In Chapters VII and VIII, the book addresses the problem of controlling devotions and deals with cases of tearing images, miraculous statues of the baby Jesus, and alleged saints. How to ascertain the truth of extraordinary phenomena without fuelling scepticism toward divine prodigies? How to sanction the impostures of the laity and clergy without scandalizing the faithful? How to discern falsehood, credulity, and superstition? Above all, how to control the circulation of stories of saints who had performed alleged miracles in the global theater of missions, in a context that favored the circulation of unverifiable news such as those reported in the gazettes but also in the litterae annuae printed by the Jesuits? The stories of the biographers of the missionary “martyr” Marcello Mastrilli and the prophet Giulio Mancinelli (who forced the rules imposed by Urban VIII concerning the writing of the lives of non-canonized saints, thus prompting the Roman Congregations to reformulate them) are emblematic of the contradictions that ran through the Church's leadership—this, in an era of uncertainty in which the demand for evidence and the myriad taste for invention coexisted. All the more so because, for Tutino, a critic (like Brad Gregory) of the old paradigm of secularization and the Enlightenment vulgate, the travails that the institutions of Rome went through in the seventeenth century show that the black legend that relegated the Church to the margins of modernity, interpreting it as a monolith deaf to all doubts, must be abandoned, as the more recent historiography on Early Modern Catholicism, with which she engages in lively dialogue, strives to do.

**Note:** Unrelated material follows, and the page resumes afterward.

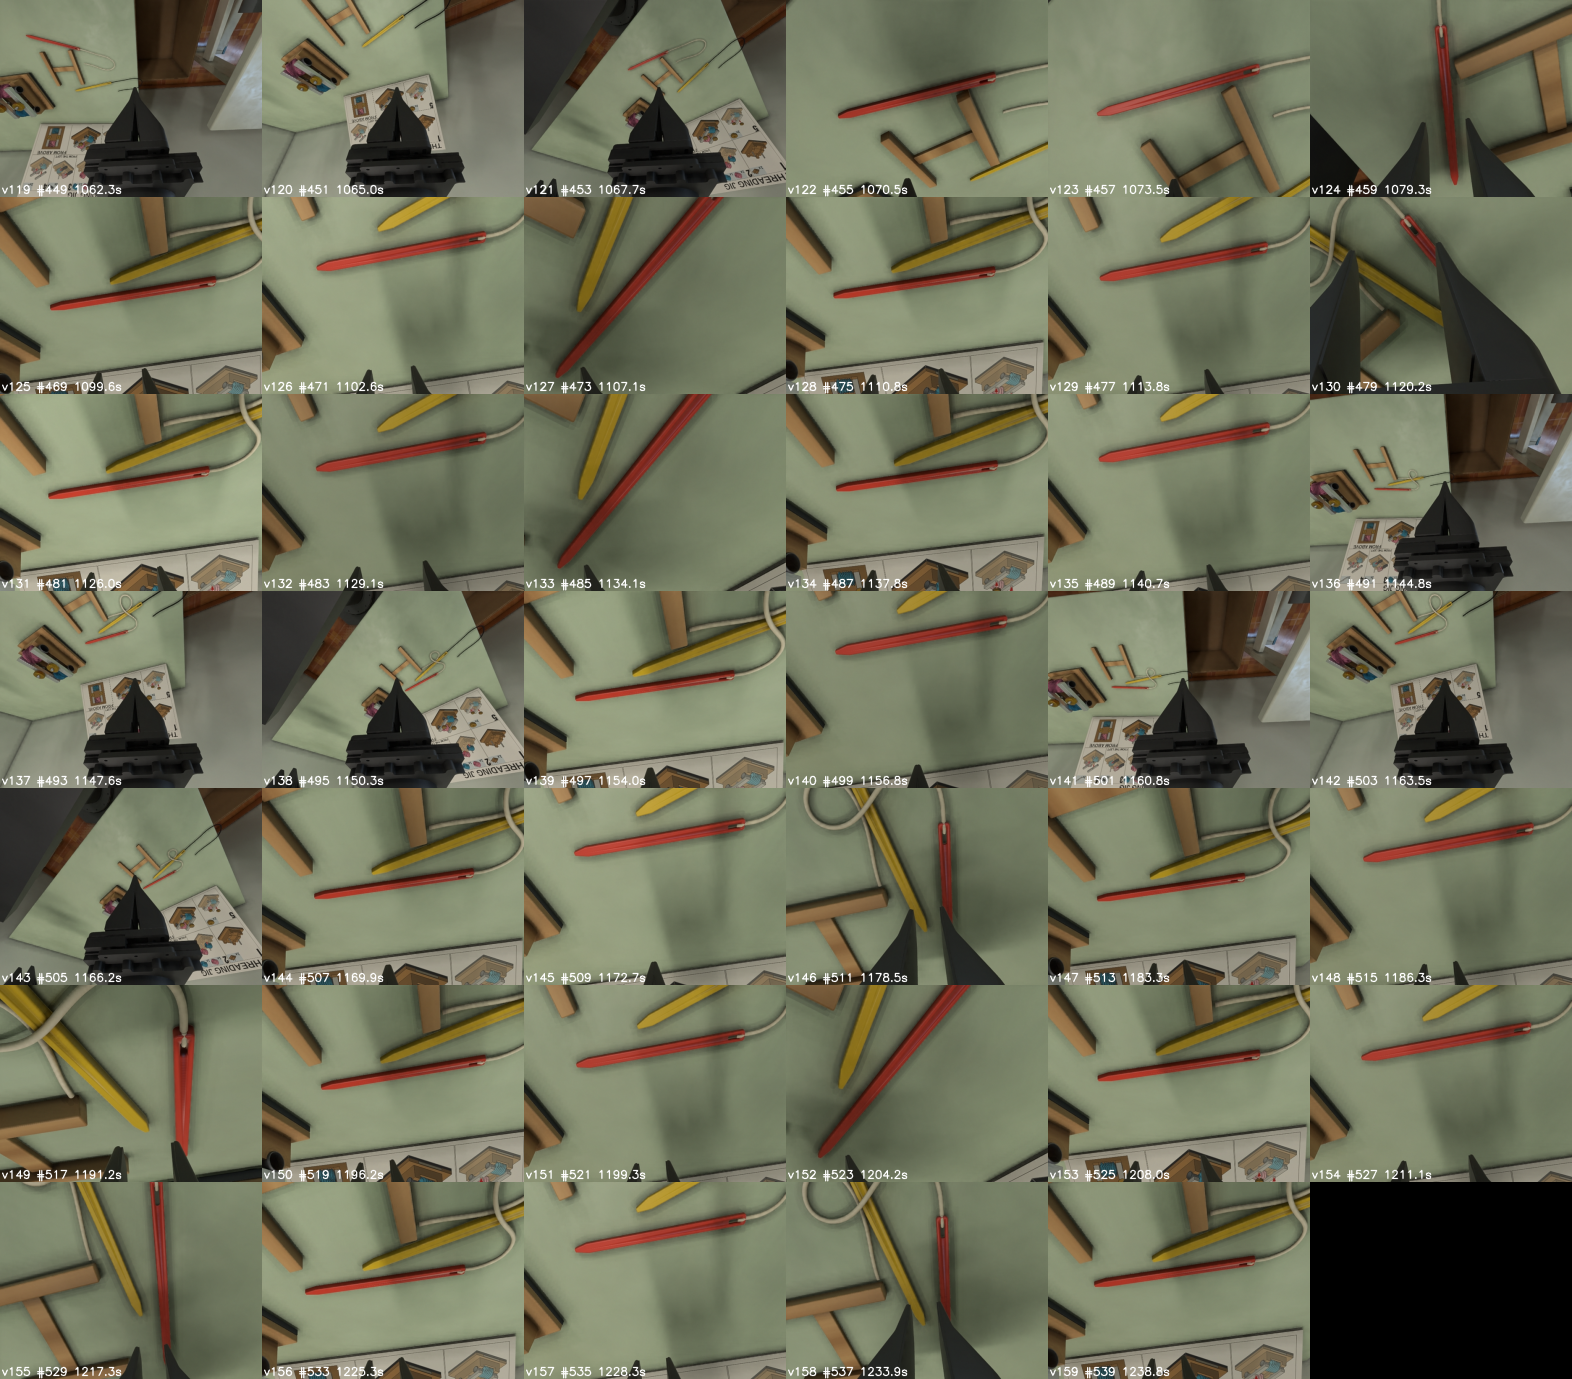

Perhaps the text could have delved into the concept of fides along with that of credulitas with which it ended up being confused; and perhaps some of the cases reported are less significant than others in demonstrating the book's thesis. But it is an intriguing, well-written, and solid piece of research, useful even to those who would hesitate to share an overly benevolent judgement on the disciplinary and repressive institutions of the Tridentine Church.